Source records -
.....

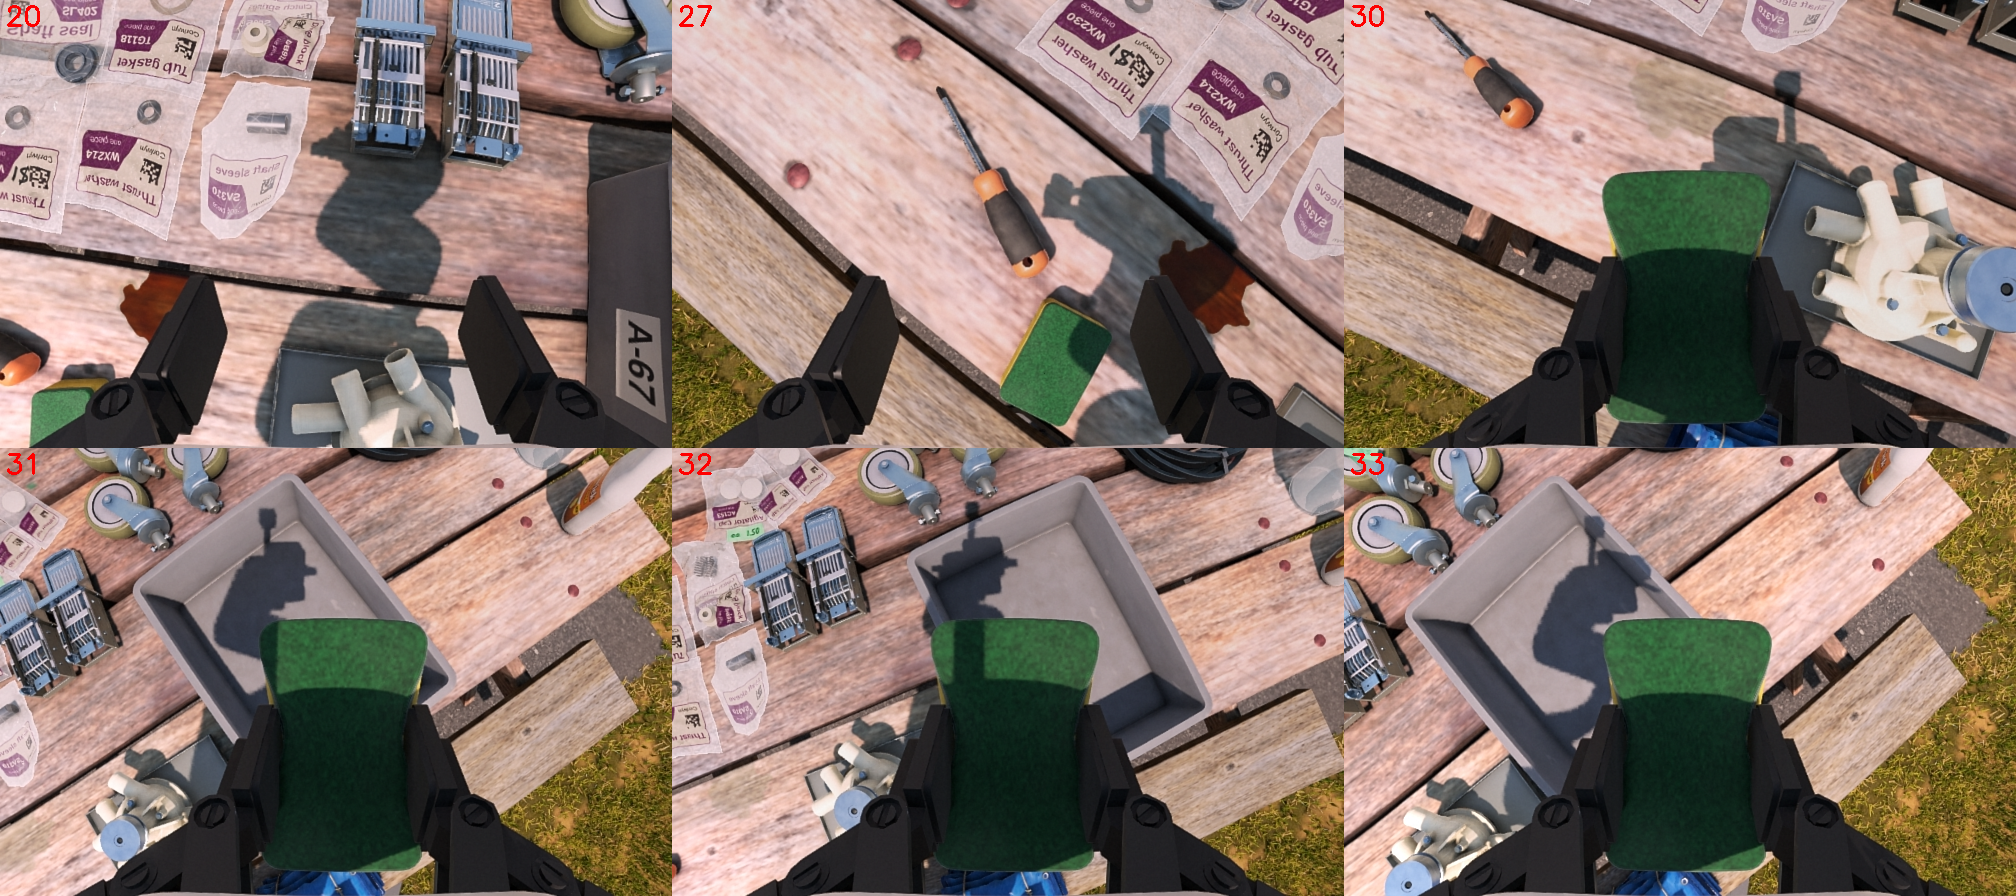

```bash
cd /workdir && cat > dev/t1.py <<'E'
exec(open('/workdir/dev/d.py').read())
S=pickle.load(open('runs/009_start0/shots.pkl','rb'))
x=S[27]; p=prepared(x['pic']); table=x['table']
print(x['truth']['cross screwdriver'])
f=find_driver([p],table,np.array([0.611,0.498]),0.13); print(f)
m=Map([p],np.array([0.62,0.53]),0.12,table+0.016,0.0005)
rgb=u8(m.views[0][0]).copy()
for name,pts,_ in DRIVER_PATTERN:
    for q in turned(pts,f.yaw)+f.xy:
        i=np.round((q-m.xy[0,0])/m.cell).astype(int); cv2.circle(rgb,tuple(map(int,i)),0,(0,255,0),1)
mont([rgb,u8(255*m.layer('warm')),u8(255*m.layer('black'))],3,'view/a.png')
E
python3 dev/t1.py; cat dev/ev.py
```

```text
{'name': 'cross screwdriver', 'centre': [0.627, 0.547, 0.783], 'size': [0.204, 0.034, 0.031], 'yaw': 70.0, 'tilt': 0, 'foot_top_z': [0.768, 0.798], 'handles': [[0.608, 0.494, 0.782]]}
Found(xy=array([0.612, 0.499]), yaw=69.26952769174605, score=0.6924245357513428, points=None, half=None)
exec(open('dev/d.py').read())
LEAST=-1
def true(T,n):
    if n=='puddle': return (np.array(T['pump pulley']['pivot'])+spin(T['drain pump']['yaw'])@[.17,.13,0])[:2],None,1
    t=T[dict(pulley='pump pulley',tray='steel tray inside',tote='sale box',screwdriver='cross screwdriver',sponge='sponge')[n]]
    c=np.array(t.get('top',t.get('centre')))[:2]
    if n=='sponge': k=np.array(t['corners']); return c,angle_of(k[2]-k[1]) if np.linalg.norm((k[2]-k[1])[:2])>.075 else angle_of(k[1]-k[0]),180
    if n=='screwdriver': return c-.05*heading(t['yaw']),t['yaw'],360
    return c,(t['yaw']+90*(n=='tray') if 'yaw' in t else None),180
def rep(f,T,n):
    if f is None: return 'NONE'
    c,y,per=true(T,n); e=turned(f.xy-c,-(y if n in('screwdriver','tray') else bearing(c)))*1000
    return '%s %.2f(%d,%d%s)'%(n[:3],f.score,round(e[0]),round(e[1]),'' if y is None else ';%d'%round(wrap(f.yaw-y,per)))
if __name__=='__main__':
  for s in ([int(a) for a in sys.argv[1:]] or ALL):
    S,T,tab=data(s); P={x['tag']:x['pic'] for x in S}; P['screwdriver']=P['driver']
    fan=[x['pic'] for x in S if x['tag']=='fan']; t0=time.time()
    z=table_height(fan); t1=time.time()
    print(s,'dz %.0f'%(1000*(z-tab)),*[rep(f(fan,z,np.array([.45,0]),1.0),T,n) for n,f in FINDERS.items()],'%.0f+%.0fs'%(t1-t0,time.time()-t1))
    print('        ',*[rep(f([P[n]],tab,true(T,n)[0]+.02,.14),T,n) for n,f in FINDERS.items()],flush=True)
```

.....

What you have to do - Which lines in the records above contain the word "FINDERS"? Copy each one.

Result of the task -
    print(s,'dz %.0f'%(1000*(z-tab)),*[rep(f(fan,z,np.array([.45,0]),1.0),T,n) for n,f in FINDERS.items()],'%.0f+%.0fs'%(t1-t0,time.time()-t1))
    print('        ',*[rep(f([P[n]],tab,true(T,n)[0]+.02,.14),T,n) for n,f in FINDERS.items()],flush=True)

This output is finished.